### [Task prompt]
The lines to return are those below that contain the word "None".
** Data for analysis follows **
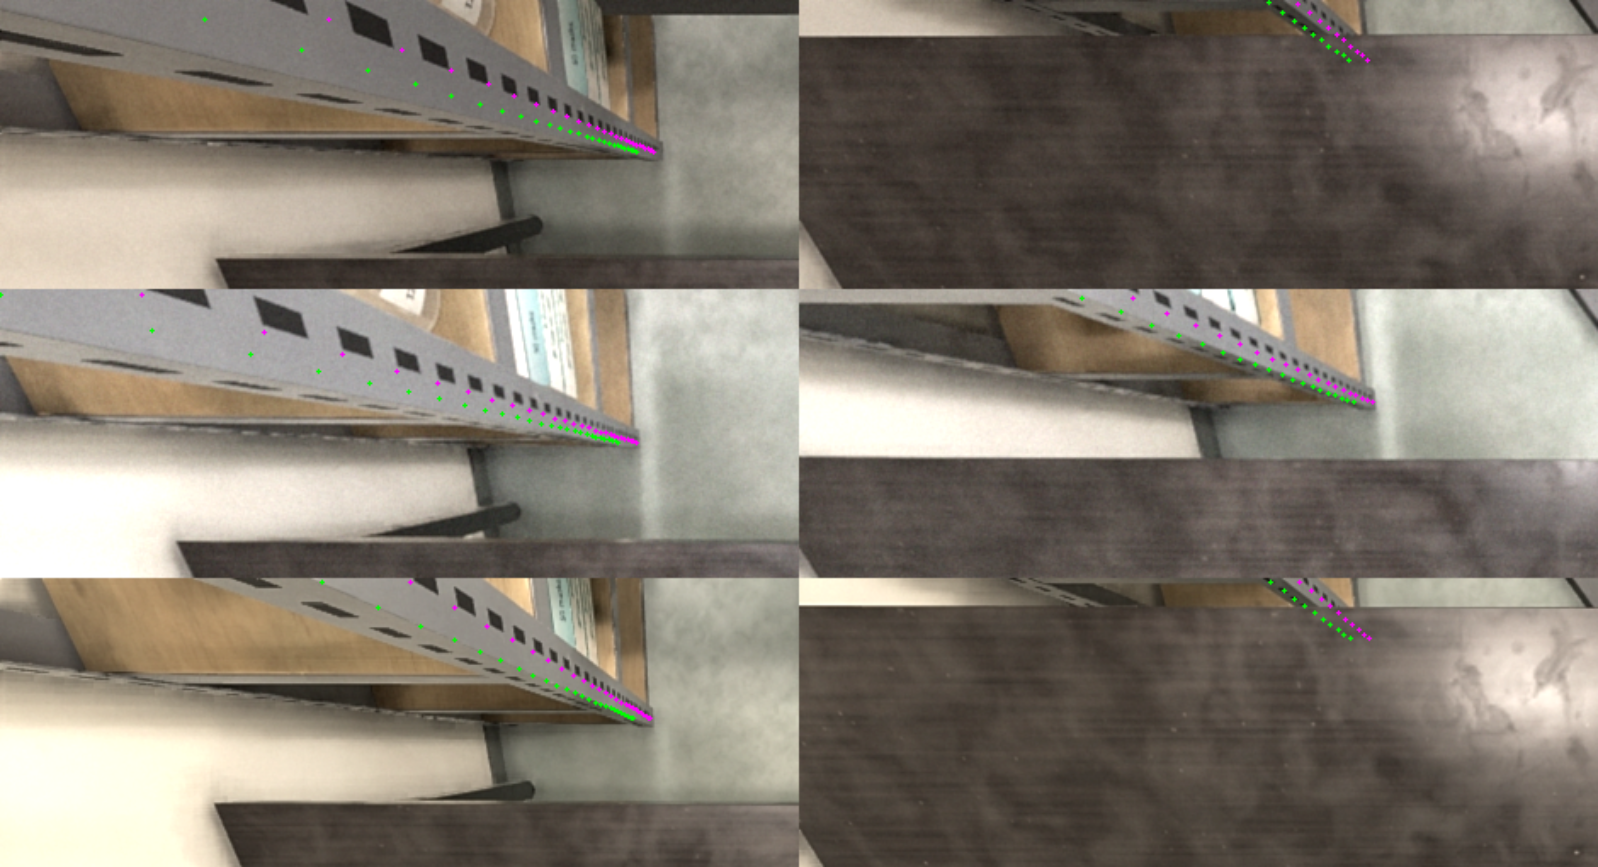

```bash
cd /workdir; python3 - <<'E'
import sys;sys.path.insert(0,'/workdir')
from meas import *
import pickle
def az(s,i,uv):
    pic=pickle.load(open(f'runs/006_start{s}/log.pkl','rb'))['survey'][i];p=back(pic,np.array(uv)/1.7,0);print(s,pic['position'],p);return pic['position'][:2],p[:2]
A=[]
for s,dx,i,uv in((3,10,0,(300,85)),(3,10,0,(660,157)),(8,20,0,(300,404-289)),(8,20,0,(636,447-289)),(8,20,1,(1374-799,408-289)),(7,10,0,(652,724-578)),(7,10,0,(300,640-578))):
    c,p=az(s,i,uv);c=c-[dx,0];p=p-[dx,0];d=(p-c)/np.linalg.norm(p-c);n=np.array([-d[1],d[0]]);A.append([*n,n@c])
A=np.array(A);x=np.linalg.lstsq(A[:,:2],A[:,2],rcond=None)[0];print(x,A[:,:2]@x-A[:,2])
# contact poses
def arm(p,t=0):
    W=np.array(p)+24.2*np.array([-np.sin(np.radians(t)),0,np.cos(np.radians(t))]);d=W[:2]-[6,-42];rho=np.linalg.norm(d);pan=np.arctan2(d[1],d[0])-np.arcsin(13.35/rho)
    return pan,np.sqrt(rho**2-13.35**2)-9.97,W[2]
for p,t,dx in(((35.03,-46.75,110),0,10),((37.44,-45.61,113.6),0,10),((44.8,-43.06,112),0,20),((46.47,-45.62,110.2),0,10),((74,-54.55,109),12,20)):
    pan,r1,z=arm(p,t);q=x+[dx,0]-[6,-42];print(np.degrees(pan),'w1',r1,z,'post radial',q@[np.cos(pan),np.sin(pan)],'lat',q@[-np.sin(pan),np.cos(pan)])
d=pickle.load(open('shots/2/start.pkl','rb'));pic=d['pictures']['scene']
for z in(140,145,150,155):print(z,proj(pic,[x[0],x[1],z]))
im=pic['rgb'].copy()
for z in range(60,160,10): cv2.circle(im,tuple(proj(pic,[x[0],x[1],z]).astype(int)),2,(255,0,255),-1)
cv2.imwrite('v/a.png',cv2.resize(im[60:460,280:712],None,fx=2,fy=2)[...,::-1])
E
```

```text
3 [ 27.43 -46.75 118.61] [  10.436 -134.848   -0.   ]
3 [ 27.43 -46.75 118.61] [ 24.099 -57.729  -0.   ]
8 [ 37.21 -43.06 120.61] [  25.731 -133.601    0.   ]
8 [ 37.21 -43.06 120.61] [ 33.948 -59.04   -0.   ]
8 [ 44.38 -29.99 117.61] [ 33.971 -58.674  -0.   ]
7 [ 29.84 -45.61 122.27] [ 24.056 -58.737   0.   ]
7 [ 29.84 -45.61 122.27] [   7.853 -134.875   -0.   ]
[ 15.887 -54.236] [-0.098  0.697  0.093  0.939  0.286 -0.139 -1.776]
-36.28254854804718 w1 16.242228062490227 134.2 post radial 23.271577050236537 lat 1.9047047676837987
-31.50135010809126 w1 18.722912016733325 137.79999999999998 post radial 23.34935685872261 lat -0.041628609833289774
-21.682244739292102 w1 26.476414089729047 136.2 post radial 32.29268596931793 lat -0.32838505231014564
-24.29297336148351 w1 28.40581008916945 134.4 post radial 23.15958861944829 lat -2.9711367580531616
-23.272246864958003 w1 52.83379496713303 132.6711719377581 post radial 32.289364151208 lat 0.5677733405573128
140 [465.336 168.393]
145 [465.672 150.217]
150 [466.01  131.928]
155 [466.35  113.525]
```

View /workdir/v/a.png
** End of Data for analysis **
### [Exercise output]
A=np.array(A);x=np.linalg.lstsq(A[:,:2],A[:,2],rcond=None)[0];print(x,A[:,:2]@x-A[:,2])
cv2.imwrite('v/a.png',cv2.resize(im[60:460,280:712],None,fx=2,fy=2)[...,::-1])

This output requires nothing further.